L'entretien, hier, du Président de la République, sur TF1, avec les très complaisants Claire Chazal et PPDA (qui suggère des mots lorsque Sarkozy hésite), est assez étrange à regarder. Je suis surpris par un décalage chez le Très Grand Homme (TGH) entre un ton très solonnel -- Qu'est-ce que c'est grave d'être Président de la République -- et un langage très peu soigné, du genre : "Mais bon, voilà, c'est pas possible" ou "je dis pas que j'ai réussi". Dans mon souvenir, son langage était beaucoup plus soigné lors du débat avec Ségolène Royal; j'irais jusqu'à le créditer d'une certaine clarté pédagogique (sans parler de la validité du contenu, bien sûr) qu'il semble avoir laissée de côté. L'entretien d'hier mélangeait bizarrement les genres : le solonnel avec la mise en scène du "Bureau Oval" de Sarkozy, le familier lorsque Claire Chazal se permet de couper la parole du Président; le Très Grand Homme d'Etat et le type sympa, franc. Avec Chirac, on était censé deviner le type sympa derrière l'orateur crispé. Avec Sarkozy, les deux se superposent.
La première remarque de fond je voudrais faire sur cet entretien (j'y reviendrai si j'ai le temps...), concerne la métaphore sportive. C'est très loin d'être une nouveauté : nous avons été suffisamment abreuvés des "match Ségo-Sarko", des "en finale" pour le second tour, et ainsi de suite. Et bien sûr, il y a eu le jogging (un peu moins maintenant, d'ailleurs). Hier, dans son entretien au Parisien, Sarkozy parlait de l'élaboration du nouveau gouvernement:
La soirée électorale de dimanche, il l'a passée à la Lanterne, comme la précédente. Les résultats tombaient ; lui dînait avec son épouse et deux couples d'amis. Nicolas Sarkozy se surprend presque lui-même d'avoir passé ces soirées folles si sereinement, loin de son bureau et de l'excitation générale. « Comme cela, quand je suis arrivé lundi ici, j'étais frais, raconte-t-il. J'ai appelé François (NDLR : Fillon) pour qu'on prenne tout de suite les décisions. » (C'est moi qui souligne, o16o.)

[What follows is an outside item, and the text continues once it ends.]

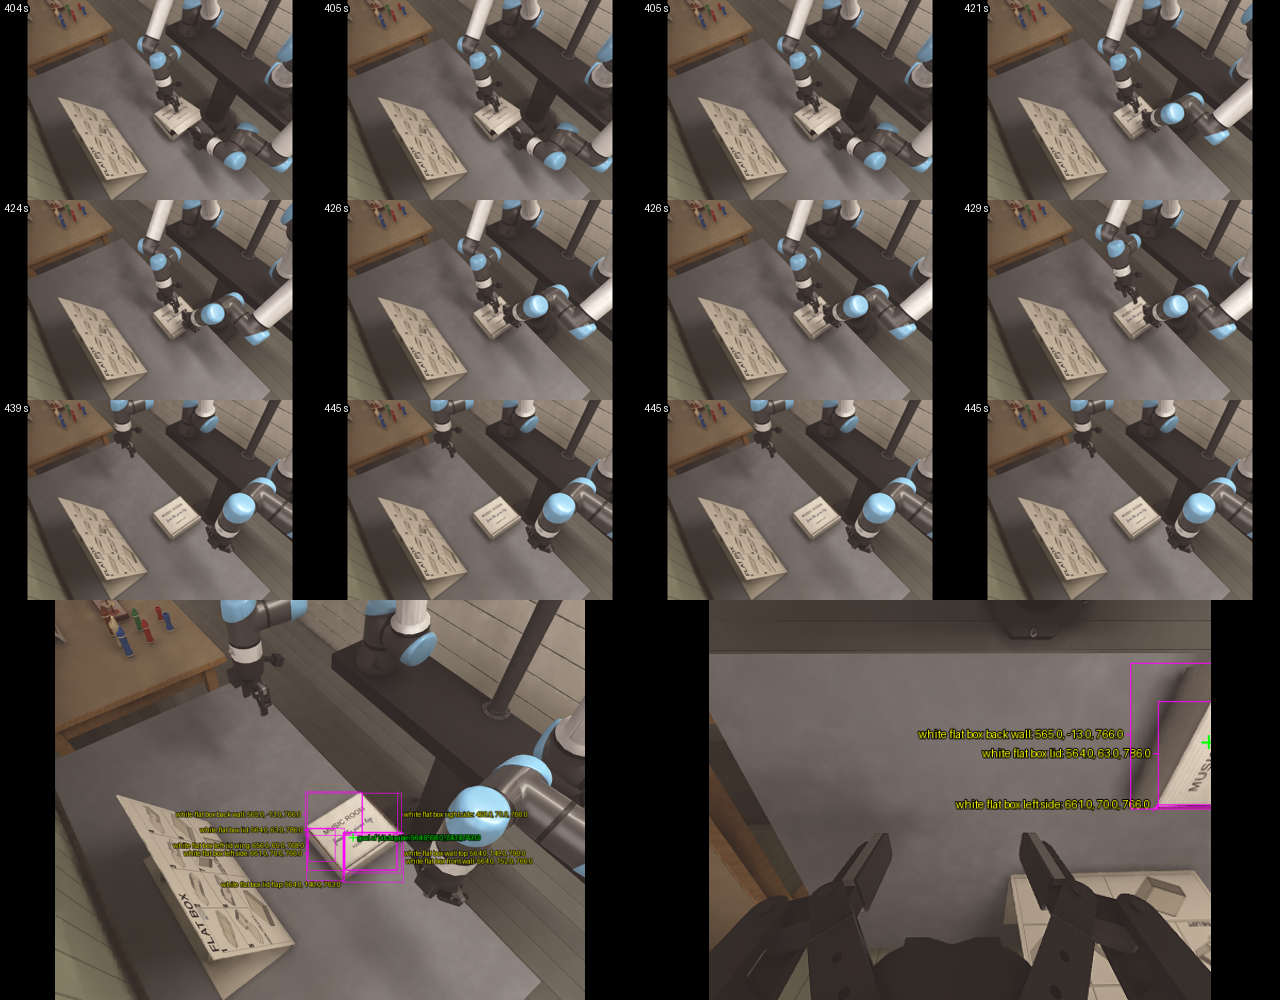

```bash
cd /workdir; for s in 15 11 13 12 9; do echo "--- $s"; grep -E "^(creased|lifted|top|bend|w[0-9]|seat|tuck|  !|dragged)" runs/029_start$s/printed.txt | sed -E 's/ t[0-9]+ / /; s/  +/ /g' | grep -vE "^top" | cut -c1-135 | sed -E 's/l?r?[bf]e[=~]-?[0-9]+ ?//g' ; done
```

"J'étais frais", comme un basketteur qui arrive dans le match au moment décisif, qui joue vite, etc. (Plus frais qu'au G8, où il a été de monter un escalier.)
Maintenant, on voit la composition du gouvernement comparée au travail du sélectionneur qui doit créer son "équipe A". Et là j'en viens à la nomination de Bernard Laporte en tant que Secretaire d'Etat. Nicolas Sarkozy admire la "pensée structurée" de Laporte, et surtout:
J'ai toujours beaucoup apprécié la façon dont il expliquait victoire et défaite, problèmes et réussites.
Je dois m'arrêter là pour l'instant, mais permettez-moi de rire un bon coup. Je ne suis pas le rugby, donc je n'ai jamais vu les interventions de M. Laporte, et je ne doute pas une seconde de leur très grande pertinence. Mais quand même : s'il y a un exercice suprême de la langue de bois, c'est le commentaire d'après-match : "J'avais de bonnes sensations", "on n'a pas été assez percutants", "des problèmes de réussite", "les jambes n'ont pas suivi", etc. etc. A priori, cette nomination me semble assez anodine, même si Lilian Thuram aurait mieux incarné l'ouverture ; ce qui n'est pas anodin, en revanche, c'est le fait d'élever le langage du commentaire sportif au rang du discours politique. Ou plutôt: de le placer au dessus du discours politique.